•The Supreme Court hears arguments today from the Biden administration and by abortion providers in their effort to strike down Texas S.B. 8, which relies on private individuals to enforce the law. It restricts most abortions after the sixth week of pregnancy.
•The United Nations’ two-day COP26 climate conference has begun in Glasgow, Scotland, without China and Russia. World leaders from the G-20 industrialized nations met over the weekend without a specific deal on emission cuts, WSJ reports.
•Jury selection begins today in Kenosha, Wisconsin, for the trial of Kyle Rittenhouse, who is accused of shooting three protesters after police shot a Black resident last summer. Rittenhouse, who was 17 at the time and drove to Kenosha from nearby Antioch, Illinois, will claim self-defense, according to his attorneys.

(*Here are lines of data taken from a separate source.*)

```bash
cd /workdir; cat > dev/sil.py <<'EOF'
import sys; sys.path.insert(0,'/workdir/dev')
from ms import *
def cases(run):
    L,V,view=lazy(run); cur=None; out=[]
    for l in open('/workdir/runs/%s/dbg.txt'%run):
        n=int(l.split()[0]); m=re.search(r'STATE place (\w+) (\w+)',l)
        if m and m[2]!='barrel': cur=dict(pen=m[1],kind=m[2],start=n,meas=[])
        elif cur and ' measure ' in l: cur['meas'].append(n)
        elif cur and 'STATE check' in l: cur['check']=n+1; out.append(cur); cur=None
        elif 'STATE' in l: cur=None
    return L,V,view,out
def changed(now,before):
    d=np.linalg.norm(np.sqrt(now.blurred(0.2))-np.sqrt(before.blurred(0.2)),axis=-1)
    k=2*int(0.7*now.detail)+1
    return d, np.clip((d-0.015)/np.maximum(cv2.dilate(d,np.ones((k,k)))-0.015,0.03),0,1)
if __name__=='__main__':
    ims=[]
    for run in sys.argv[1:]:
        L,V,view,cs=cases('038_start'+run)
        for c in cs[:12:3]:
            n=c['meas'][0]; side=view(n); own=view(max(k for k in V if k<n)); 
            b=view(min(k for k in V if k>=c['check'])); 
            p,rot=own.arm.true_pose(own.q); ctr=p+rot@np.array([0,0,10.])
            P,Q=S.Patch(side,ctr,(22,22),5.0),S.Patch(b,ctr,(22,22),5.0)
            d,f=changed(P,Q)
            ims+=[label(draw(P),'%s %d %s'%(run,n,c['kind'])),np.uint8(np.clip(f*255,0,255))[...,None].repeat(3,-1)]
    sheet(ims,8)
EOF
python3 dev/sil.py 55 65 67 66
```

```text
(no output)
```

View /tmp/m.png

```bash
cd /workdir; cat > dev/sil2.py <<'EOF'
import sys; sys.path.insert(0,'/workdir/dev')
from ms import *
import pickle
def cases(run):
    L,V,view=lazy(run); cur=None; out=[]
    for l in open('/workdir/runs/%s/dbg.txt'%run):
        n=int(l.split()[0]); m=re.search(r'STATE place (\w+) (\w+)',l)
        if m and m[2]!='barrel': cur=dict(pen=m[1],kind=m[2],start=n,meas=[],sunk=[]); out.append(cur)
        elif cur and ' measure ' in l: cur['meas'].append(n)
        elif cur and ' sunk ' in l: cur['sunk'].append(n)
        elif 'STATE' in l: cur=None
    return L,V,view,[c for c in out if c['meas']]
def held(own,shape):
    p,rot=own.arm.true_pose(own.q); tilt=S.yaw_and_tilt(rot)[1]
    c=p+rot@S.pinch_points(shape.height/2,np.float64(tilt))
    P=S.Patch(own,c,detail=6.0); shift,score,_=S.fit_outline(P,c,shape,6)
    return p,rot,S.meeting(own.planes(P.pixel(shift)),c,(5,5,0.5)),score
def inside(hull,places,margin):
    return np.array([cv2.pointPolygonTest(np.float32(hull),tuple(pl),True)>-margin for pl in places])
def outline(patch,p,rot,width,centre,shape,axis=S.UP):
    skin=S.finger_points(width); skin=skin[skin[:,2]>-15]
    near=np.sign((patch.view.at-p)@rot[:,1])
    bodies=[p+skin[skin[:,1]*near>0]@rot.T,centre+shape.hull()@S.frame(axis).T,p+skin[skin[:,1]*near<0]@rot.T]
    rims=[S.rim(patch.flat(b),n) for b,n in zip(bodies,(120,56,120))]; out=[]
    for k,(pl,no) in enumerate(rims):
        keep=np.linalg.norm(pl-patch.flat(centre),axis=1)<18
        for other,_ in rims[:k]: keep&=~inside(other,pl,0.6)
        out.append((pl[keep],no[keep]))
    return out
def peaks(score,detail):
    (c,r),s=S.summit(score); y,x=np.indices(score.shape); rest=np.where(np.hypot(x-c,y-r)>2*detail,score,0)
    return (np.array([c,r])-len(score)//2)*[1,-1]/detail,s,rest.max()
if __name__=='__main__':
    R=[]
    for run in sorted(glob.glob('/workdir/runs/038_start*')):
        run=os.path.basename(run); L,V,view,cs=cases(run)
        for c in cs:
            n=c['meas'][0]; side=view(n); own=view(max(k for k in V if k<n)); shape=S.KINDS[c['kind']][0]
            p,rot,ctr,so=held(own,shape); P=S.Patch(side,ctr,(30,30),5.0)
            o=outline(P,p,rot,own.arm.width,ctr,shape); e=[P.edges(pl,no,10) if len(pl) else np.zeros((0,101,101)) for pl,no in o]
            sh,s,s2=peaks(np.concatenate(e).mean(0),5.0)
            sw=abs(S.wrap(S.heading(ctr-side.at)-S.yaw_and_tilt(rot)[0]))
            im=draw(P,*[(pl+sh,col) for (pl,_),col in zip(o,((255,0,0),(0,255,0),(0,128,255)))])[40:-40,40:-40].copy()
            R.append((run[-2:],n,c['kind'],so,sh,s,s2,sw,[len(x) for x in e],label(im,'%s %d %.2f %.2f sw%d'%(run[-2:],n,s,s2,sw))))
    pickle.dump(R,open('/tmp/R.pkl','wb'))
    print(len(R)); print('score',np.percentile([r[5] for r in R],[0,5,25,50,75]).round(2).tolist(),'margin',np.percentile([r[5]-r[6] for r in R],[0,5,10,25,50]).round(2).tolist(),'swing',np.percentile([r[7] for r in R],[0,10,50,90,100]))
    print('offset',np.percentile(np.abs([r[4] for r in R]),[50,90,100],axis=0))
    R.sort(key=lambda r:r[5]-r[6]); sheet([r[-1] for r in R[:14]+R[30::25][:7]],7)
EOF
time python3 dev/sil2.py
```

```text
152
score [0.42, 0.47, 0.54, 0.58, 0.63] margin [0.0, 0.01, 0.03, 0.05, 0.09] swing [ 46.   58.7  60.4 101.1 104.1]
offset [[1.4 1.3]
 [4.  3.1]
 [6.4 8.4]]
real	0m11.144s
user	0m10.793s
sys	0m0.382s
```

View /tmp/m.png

Closing in on Budget Reconciliation Deal? – Democrats in the Senate and the House of Representatives came close to a deal with the White House last weekend on prescription drug prices that would allow some Medicare negotiations with pharmaceutical companies, Politico reports. But passage of the $1.75 trillion Build Back Better budget reconciliation bill is not likely to happen in time for Tuesday’s Virginia gubernatorial election.
Note: By now it seems Democrats may be resolved to Republican Virginia gubernatorial candidate Glenn Youngkin being just about even in the polls with Democratic candidate Terry McAuliffe, and that the BBB and bipartisan infrastructure bills won’t help. We’re also betting none of this will get a vote until after Thanksgiving break, just in time to take up the debt limit as well.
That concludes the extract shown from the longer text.